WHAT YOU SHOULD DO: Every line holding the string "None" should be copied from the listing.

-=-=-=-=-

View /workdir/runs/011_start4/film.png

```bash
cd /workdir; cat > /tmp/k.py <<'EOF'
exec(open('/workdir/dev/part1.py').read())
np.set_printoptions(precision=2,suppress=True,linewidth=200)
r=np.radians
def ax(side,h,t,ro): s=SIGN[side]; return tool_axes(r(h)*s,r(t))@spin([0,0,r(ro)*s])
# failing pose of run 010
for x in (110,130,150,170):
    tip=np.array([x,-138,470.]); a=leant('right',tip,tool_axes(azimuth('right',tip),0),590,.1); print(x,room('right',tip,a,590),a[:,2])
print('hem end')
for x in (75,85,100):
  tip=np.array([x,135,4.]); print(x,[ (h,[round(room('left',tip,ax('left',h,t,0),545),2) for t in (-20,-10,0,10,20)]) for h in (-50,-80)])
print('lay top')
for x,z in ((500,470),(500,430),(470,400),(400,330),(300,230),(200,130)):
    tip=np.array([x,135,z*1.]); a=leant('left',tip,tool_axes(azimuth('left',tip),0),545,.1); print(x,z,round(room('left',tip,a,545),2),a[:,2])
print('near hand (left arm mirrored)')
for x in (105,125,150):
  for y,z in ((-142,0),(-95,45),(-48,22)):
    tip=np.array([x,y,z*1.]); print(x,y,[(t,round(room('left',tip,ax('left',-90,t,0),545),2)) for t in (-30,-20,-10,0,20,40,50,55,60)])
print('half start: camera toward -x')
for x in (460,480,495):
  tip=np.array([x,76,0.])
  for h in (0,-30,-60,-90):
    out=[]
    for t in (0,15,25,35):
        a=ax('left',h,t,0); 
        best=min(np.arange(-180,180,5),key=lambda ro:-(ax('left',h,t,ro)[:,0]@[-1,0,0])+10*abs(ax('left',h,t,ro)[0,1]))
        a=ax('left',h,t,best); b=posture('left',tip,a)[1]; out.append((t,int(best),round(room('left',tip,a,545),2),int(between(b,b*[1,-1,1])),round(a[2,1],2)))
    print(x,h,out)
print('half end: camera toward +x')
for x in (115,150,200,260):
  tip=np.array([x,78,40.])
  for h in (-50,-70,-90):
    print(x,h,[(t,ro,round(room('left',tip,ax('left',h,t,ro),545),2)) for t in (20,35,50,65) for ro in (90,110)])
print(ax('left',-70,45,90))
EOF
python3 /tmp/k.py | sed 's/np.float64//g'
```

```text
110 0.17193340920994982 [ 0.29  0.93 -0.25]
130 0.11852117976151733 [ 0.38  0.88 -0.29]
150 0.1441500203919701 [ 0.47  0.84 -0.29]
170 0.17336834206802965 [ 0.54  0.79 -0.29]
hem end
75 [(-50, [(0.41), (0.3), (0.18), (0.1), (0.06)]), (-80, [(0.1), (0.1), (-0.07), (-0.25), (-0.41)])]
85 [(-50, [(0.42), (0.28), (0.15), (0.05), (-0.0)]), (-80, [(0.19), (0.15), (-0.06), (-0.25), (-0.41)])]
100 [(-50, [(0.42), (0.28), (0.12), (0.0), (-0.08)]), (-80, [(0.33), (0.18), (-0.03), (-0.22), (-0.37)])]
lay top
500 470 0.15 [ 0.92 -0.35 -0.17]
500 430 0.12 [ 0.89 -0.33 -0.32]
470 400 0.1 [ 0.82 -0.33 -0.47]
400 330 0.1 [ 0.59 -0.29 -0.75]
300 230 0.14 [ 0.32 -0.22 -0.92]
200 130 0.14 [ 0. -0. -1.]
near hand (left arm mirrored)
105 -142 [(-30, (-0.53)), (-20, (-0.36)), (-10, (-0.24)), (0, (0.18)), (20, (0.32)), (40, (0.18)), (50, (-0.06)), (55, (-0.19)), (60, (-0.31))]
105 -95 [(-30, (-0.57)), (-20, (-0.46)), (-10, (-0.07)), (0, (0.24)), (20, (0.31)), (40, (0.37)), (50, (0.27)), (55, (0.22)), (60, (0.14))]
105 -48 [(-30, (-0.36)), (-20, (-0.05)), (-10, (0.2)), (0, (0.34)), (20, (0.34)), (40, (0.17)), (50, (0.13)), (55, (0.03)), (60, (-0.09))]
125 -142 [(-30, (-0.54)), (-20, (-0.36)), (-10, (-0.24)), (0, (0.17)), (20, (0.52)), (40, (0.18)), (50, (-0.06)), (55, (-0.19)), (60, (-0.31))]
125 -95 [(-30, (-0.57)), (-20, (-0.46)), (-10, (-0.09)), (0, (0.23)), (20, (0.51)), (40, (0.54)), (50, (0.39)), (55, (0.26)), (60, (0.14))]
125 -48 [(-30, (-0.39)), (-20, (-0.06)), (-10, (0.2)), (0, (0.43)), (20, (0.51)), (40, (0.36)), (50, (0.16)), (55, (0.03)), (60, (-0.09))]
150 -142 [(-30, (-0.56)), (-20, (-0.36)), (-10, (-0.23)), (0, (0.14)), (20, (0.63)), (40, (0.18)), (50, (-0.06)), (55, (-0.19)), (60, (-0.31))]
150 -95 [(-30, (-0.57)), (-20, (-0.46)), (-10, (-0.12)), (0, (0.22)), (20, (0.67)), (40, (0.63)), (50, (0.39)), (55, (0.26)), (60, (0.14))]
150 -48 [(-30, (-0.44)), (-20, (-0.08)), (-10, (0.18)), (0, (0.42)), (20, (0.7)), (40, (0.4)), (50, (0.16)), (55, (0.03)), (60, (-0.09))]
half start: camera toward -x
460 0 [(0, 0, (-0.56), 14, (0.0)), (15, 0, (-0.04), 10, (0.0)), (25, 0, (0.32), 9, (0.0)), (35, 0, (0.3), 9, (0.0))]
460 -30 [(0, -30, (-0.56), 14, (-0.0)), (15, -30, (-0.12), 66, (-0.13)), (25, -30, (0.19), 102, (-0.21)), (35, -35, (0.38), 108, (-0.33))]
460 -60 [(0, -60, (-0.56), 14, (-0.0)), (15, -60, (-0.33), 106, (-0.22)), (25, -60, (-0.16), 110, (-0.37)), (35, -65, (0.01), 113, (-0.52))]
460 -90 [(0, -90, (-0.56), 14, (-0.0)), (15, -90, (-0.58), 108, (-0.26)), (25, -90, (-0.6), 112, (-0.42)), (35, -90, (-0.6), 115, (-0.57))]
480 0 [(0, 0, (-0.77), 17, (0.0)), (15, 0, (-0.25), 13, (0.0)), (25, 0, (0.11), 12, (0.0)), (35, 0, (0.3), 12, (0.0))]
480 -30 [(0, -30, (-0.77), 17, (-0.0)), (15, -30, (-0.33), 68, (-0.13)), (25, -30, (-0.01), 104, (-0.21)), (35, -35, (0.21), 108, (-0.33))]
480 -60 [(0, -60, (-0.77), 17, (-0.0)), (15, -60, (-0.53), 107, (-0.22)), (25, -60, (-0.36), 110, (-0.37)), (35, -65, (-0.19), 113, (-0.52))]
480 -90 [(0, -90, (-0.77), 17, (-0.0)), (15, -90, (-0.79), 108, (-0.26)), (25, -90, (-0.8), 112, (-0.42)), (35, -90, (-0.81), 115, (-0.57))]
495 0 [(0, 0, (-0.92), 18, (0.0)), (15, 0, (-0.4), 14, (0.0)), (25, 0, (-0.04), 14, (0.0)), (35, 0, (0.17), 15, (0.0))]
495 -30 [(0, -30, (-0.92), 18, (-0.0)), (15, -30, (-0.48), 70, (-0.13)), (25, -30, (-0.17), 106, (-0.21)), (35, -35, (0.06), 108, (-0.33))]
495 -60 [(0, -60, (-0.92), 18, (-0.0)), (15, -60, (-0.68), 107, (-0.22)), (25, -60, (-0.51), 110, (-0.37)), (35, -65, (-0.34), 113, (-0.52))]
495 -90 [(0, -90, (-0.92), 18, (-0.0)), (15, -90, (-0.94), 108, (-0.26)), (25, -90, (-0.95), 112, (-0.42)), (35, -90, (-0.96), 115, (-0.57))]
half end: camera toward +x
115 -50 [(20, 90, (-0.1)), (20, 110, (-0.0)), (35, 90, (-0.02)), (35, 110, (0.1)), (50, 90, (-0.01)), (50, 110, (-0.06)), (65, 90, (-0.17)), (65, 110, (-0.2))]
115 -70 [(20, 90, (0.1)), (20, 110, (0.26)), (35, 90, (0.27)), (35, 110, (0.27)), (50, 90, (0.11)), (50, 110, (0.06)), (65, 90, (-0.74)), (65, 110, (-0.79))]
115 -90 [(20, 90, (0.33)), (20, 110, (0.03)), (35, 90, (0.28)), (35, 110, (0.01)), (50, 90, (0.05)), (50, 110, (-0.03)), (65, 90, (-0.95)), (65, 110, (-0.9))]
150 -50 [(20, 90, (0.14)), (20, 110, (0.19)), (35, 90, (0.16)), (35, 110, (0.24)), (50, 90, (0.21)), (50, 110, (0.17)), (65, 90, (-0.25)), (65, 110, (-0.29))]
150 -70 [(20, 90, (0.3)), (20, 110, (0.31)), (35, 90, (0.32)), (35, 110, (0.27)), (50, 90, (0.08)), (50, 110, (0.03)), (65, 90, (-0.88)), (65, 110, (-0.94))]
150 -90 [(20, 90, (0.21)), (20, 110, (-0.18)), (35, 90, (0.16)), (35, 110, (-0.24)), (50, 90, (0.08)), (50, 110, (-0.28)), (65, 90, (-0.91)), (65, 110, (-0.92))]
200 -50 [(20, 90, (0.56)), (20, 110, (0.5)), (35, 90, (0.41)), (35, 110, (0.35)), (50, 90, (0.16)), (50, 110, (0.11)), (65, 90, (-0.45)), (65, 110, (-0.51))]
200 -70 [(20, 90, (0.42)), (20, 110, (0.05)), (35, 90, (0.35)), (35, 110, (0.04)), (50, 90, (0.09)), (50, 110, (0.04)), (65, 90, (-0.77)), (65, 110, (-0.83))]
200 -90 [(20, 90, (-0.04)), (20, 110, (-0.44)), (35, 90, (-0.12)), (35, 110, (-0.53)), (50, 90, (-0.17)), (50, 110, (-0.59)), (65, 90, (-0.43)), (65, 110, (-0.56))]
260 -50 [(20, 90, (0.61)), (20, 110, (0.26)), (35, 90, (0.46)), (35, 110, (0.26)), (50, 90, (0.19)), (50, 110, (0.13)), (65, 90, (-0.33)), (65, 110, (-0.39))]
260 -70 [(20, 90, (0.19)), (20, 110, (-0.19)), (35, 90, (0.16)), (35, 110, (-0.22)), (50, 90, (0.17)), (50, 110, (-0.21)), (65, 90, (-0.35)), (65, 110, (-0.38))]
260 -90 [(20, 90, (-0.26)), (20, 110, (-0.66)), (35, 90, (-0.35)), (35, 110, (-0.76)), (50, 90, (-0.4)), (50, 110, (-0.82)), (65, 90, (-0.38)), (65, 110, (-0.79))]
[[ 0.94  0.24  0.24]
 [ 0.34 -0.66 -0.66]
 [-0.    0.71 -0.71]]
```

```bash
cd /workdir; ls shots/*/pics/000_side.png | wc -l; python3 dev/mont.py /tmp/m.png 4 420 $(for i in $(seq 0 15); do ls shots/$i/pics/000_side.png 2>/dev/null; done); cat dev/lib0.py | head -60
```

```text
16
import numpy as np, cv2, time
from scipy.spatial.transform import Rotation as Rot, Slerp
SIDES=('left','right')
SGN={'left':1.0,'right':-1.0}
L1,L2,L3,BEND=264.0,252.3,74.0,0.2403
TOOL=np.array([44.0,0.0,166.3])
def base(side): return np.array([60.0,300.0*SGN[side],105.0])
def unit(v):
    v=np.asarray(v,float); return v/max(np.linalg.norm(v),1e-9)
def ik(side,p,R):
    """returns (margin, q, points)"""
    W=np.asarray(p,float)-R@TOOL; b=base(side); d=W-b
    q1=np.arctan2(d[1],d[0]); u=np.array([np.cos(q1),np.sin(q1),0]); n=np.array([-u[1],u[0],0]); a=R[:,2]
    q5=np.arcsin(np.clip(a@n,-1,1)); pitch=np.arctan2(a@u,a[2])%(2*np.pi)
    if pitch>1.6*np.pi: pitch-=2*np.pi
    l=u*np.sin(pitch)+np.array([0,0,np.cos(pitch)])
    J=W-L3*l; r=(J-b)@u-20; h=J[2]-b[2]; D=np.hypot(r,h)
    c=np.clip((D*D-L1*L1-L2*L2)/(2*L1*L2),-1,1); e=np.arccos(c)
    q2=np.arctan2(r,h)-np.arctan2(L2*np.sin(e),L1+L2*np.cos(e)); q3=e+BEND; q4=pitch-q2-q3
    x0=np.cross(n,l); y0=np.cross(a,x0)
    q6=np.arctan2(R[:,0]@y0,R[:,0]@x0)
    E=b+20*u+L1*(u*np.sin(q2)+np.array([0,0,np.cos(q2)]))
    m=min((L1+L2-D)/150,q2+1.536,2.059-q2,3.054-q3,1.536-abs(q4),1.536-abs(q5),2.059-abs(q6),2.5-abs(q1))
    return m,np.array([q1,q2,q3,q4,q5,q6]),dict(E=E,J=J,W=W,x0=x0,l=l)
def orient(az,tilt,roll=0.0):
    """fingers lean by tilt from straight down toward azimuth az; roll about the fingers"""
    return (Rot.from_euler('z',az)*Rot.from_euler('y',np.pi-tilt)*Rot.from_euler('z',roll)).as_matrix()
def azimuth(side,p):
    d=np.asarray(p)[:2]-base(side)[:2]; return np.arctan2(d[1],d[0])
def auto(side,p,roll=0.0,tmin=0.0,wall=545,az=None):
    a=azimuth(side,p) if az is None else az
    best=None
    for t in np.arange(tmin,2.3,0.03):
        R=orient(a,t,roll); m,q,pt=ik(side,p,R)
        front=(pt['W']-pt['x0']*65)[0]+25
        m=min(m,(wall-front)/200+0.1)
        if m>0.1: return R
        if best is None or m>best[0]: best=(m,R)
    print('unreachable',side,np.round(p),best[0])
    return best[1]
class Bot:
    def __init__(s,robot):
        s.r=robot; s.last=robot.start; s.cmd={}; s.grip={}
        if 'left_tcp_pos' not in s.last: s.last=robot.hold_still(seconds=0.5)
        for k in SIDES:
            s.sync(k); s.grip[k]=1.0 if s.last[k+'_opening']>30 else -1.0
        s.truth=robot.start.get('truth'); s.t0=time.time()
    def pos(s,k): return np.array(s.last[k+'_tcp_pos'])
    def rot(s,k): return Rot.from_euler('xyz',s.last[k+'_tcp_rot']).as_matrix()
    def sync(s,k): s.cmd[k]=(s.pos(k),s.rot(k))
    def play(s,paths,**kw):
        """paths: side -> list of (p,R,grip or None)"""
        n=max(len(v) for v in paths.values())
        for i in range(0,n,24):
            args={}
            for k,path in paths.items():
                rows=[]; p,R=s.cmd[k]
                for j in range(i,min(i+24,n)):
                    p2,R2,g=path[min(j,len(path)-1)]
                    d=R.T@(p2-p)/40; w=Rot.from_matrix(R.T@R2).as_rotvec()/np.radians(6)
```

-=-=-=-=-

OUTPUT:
def auto(side,p,roll=0.0,tmin=0.0,wall=545,az=None):
    a=azimuth(side,p) if az is None else az
    best=None
        if best is None or m>best[0]: best=(m,R)
        """paths: side -> list of (p,R,grip or None)"""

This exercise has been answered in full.